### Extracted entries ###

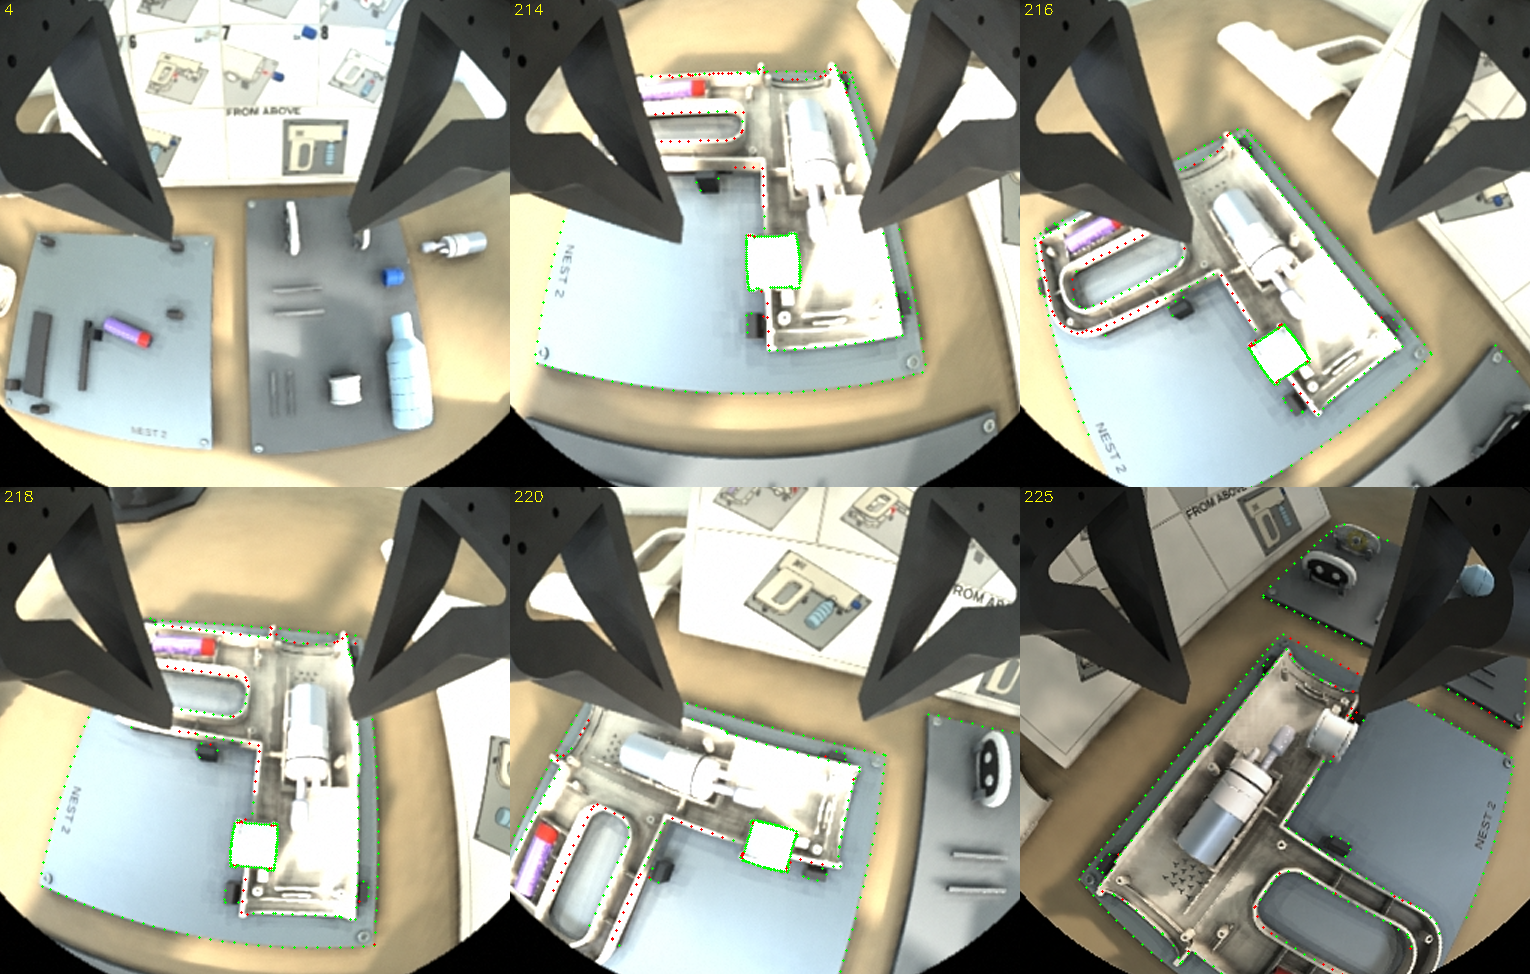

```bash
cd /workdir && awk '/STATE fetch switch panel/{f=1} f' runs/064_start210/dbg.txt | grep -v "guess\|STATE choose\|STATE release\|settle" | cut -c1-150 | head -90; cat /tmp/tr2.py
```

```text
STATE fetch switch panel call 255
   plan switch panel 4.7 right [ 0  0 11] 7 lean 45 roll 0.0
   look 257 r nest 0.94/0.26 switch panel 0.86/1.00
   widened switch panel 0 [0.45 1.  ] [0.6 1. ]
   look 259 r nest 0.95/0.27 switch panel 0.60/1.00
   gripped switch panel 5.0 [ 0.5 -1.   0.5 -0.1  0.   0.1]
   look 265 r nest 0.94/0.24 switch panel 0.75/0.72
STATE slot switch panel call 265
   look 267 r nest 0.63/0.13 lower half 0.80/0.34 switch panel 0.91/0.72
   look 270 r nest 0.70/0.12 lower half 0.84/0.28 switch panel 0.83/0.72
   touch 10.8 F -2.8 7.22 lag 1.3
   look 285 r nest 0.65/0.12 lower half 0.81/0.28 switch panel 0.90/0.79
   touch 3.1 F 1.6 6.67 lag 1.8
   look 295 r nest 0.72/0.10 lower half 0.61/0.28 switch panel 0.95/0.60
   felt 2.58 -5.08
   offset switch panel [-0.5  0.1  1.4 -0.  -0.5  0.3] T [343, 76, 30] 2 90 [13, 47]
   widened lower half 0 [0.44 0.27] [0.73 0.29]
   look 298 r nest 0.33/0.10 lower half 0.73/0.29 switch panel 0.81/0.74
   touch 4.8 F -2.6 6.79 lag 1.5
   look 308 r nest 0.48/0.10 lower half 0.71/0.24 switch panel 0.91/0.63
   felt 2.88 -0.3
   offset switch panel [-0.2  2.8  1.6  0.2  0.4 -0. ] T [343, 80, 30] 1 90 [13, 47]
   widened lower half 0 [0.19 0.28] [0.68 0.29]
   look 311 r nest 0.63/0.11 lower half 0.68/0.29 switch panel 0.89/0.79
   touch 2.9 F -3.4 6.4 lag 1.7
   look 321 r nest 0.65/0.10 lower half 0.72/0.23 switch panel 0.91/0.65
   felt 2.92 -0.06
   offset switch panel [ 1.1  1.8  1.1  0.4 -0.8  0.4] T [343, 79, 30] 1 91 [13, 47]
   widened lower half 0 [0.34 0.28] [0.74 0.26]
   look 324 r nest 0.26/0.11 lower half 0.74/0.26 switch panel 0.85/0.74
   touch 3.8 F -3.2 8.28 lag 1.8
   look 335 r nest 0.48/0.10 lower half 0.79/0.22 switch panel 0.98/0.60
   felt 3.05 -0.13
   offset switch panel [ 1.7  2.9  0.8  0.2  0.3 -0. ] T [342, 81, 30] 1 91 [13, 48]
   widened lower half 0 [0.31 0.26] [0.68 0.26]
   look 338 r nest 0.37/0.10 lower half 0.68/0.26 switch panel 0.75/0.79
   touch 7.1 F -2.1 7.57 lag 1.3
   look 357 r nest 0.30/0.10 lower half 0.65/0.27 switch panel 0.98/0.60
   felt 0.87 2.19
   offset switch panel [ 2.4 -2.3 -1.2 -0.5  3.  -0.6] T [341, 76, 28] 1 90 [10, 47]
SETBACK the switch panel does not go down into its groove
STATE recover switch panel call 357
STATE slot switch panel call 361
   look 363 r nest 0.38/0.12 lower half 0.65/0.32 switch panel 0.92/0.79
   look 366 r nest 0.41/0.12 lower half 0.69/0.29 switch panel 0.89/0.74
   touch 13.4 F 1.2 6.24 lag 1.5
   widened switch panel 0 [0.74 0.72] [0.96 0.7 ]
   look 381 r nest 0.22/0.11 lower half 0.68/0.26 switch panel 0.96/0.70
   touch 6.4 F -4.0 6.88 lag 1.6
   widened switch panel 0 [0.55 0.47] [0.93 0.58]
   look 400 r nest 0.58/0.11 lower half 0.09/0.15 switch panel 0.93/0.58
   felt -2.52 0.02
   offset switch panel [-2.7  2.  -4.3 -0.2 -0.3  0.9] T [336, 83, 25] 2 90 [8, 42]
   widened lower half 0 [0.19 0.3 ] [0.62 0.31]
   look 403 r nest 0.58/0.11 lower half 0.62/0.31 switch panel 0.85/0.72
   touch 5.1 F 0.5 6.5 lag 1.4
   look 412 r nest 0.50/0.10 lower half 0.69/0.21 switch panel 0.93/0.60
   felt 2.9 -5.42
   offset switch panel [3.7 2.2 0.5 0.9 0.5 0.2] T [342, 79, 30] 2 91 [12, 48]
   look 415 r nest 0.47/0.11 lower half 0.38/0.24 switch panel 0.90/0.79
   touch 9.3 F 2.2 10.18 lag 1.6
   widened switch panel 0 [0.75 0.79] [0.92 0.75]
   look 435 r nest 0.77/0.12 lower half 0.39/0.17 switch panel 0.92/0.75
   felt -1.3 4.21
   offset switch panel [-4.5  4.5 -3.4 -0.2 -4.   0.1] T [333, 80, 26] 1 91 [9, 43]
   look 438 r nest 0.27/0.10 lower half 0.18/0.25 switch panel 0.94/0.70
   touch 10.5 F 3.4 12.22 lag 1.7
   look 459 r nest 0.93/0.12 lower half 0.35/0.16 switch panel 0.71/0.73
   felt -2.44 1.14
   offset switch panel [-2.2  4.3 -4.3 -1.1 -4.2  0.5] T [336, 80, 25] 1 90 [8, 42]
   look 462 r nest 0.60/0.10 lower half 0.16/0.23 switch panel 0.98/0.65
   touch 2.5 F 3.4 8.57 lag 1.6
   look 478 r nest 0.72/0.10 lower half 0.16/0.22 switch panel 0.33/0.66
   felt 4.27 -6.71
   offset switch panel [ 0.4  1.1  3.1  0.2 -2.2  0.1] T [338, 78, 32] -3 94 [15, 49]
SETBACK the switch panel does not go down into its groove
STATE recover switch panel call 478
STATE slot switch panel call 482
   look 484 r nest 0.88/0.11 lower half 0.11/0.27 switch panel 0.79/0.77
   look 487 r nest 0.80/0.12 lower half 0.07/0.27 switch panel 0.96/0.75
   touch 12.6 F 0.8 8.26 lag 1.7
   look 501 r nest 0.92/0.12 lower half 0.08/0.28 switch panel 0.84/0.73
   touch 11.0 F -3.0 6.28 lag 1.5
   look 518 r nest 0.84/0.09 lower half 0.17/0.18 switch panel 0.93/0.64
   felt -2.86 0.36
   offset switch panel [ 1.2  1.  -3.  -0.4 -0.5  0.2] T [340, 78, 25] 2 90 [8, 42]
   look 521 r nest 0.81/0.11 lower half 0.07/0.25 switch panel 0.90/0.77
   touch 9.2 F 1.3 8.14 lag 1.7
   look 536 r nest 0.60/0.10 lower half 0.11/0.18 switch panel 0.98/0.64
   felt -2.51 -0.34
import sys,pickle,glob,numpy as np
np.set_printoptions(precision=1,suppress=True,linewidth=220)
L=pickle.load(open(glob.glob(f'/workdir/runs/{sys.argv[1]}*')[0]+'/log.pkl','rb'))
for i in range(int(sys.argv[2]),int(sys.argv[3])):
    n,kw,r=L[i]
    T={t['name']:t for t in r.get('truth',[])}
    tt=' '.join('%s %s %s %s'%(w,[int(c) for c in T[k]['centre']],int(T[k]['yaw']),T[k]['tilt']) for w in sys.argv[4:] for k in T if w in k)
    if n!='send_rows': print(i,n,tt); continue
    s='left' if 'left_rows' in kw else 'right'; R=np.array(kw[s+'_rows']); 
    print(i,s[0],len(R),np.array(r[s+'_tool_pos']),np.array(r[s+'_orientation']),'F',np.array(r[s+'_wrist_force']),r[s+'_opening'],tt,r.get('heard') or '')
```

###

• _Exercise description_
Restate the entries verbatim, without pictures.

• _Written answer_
```bash
cd /workdir && awk '/STATE fetch switch panel/{f=1} f' runs/064_start210/dbg.txt | grep -v "guess\|STATE choose\|STATE release\|settle" | cut -c1-150 | head -90; cat /tmp/tr2.py
```

```text
STATE fetch switch panel call 255
   plan switch panel 4.7 right [ 0  0 11] 7 lean 45 roll 0.0
   look 257 r nest 0.94/0.26 switch panel 0.86/1.00
   widened switch panel 0 [0.45 1.  ] [0.6 1. ]
   look 259 r nest 0.95/0.27 switch panel 0.60/1.00
   gripped switch panel 5.0 [ 0.5 -1.   0.5 -0.1  0.   0.1]
   look 265 r nest 0.94/0.24 switch panel 0.75/0.72
STATE slot switch panel call 265
   look 267 r nest 0.63/0.13 lower half 0.80/0.34 switch panel 0.91/0.72
   look 270 r nest 0.70/0.12 lower half 0.84/0.28 switch panel 0.83/0.72
   touch 10.8 F -2.8 7.22 lag 1.3
   look 285 r nest 0.65/0.12 lower half 0.81/0.28 switch panel 0.90/0.79
   touch 3.1 F 1.6 6.67 lag 1.8
   look 295 r nest 0.72/0.10 lower half 0.61/0.28 switch panel 0.95/0.60
   felt 2.58 -5.08
   offset switch panel [-0.5  0.1  1.4 -0.  -0.5  0.3] T [343, 76, 30] 2 90 [13, 47]
   widened lower half 0 [0.44 0.27] [0.73 0.29]
   look 298 r nest 0.33/0.10 lower half 0.73/0.29 switch panel 0.81/0.74
   touch 4.8 F -2.6 6.79 lag 1.5
   look 308 r nest 0.48/0.10 lower half 0.71/0.24 switch panel 0.91/0.63
   felt 2.88 -0.3
   offset switch panel [-0.2  2.8  1.6  0.2  0.4 -0. ] T [343, 80, 30] 1 90 [13, 47]
   widened lower half 0 [0.19 0.28] [0.68 0.29]
   look 311 r nest 0.63/0.11 lower half 0.68/0.29 switch panel 0.89/0.79
   touch 2.9 F -3.4 6.4 lag 1.7
   look 321 r nest 0.65/0.10 lower half 0.72/0.23 switch panel 0.91/0.65
   felt 2.92 -0.06
   offset switch panel [ 1.1  1.8  1.1  0.4 -0.8  0.4] T [343, 79, 30] 1 91 [13, 47]
   widened lower half 0 [0.34 0.28] [0.74 0.26]
   look 324 r nest 0.26/0.11 lower half 0.74/0.26 switch panel 0.85/0.74
   touch 3.8 F -3.2 8.28 lag 1.8
   look 335 r nest 0.48/0.10 lower half 0.79/0.22 switch panel 0.98/0.60
   felt 3.05 -0.13
   offset switch panel [ 1.7  2.9  0.8  0.2  0.3 -0. ] T [342, 81, 30] 1 91 [13, 48]
   widened lower half 0 [0.31 0.26] [0.68 0.26]
   look 338 r nest 0.37/0.10 lower half 0.68/0.26 switch panel 0.75/0.79
   touch 7.1 F -2.1 7.57 lag 1.3
   look 357 r nest 0.30/0.10 lower half 0.65/0.27 switch panel 0.98/0.60
   felt 0.87 2.19
   offset switch panel [ 2.4 -2.3 -1.2 -0.5  3.  -0.6] T [341, 76, 28] 1 90 [10, 47]
SETBACK the switch panel does not go down into its groove
STATE recover switch panel call 357
STATE slot switch panel call 361
   look 363 r nest 0.38/0.12 lower half 0.65/0.32 switch panel 0.92/0.79
   look 366 r nest 0.41/0.12 lower half 0.69/0.29 switch panel 0.89/0.74
   touch 13.4 F 1.2 6.24 lag 1.5
   widened switch panel 0 [0.74 0.72] [0.96 0.7 ]
   look 381 r nest 0.22/0.11 lower half 0.68/0.26 switch panel 0.96/0.70
   touch 6.4 F -4.0 6.88 lag 1.6
   widened switch panel 0 [0.55 0.47] [0.93 0.58]
   look 400 r nest 0.58/0.11 lower half 0.09/0.15 switch panel 0.93/0.58
   felt -2.52 0.02
   offset switch panel [-2.7  2.  -4.3 -0.2 -0.3  0.9] T [336, 83, 25] 2 90 [8, 42]
   widened lower half 0 [0.19 0.3 ] [0.62 0.31]
   look 403 r nest 0.58/0.11 lower half 0.62/0.31 switch panel 0.85/0.72
   touch 5.1 F 0.5 6.5 lag 1.4
   look 412 r nest 0.50/0.10 lower half 0.69/0.21 switch panel 0.93/0.60
   felt 2.9 -5.42
   offset switch panel [3.7 2.2 0.5 0.9 0.5 0.2] T [342, 79, 30] 2 91 [12, 48]
   look 415 r nest 0.47/0.11 lower half 0.38/0.24 switch panel 0.90/0.79
   touch 9.3 F 2.2 10.18 lag 1.6
   widened switch panel 0 [0.75 0.79] [0.92 0.75]
   look 435 r nest 0.77/0.12 lower half 0.39/0.17 switch panel 0.92/0.75
   felt -1.3 4.21
   offset switch panel [-4.5  4.5 -3.4 -0.2 -4.   0.1] T [333, 80, 26] 1 91 [9, 43]
   look 438 r nest 0.27/0.10 lower half 0.18/0.25 switch panel 0.94/0.70
   touch 10.5 F 3.4 12.22 lag 1.7
   look 459 r nest 0.93/0.12 lower half 0.35/0.16 switch panel 0.71/0.73
   felt -2.44 1.14
   offset switch panel [-2.2  4.3 -4.3 -1.1 -4.2  0.5] T [336, 80, 25] 1 90 [8, 42]
   look 462 r nest 0.60/0.10 lower half 0.16/0.23 switch panel 0.98/0.65
   touch 2.5 F 3.4 8.57 lag 1.6
   look 478 r nest 0.72/0.10 lower half 0.16/0.22 switch panel 0.33/0.66
   felt 4.27 -6.71
   offset switch panel [ 0.4  1.1  3.1  0.2 -2.2  0.1] T [338, 78, 32] -3 94 [15, 49]
SETBACK the switch panel does not go down into its groove
STATE recover switch panel call 478
STATE slot switch panel call 482
   look 484 r nest 0.88/0.11 lower half 0.11/0.27 switch panel 0.79/0.77
   look 487 r nest 0.80/0.12 lower half 0.07/0.27 switch panel 0.96/0.75
   touch 12.6 F 0.8 8.26 lag 1.7
   look 501 r nest 0.92/0.12 lower half 0.08/0.28 switch panel 0.84/0.73
   touch 11.0 F -3.0 6.28 lag 1.5
   look 518 r nest 0.84/0.09 lower half 0.17/0.18 switch panel 0.93/0.64
   felt -2.86 0.36
   offset switch panel [ 1.2  1.  -3.  -0.4 -0.5  0.2] T [340, 78, 25] 2 90 [8, 42]
   look 521 r nest 0.81/0.11 lower half 0.07/0.25 switch panel 0.90/0.77
   touch 9.2 F 1.3 8.14 lag 1.7
   look 536 r nest 0.60/0.10 lower half 0.11/0.18 switch panel 0.98/0.64
   felt -2.51 -0.34
import sys,pickle,glob,numpy as np
np.set_printoptions(precision=1,suppress=True,linewidth=220)
L=pickle.load(open(glob.glob(f'/workdir/runs/{sys.argv[1]}*')[0]+'/log.pkl','rb'))
for i in range(int(sys.argv[2]),int(sys.argv[3])):
    n,kw,r=L[i]
    T={t['name']:t for t in r.get('truth',[])}
    tt=' '.join('%s %s %s %s'%(w,[int(c) for c in T[k]['centre']],int(T[k]['yaw']),T[k]['tilt']) for w in sys.argv[4:] for k in T if w in k)
    if n!='send_rows': print(i,n,tt); continue
    s='left' if 'left_rows' in kw else 'right'; R=np.array(kw[s+'_rows']); 
    print(i,s[0],len(R),np.array(r[s+'_tool_pos']),np.array(r[s+'_orientation']),'F',np.array(r[s+'_wrist_force']),r[s+'_opening'],tt,r.get('heard') or '')
```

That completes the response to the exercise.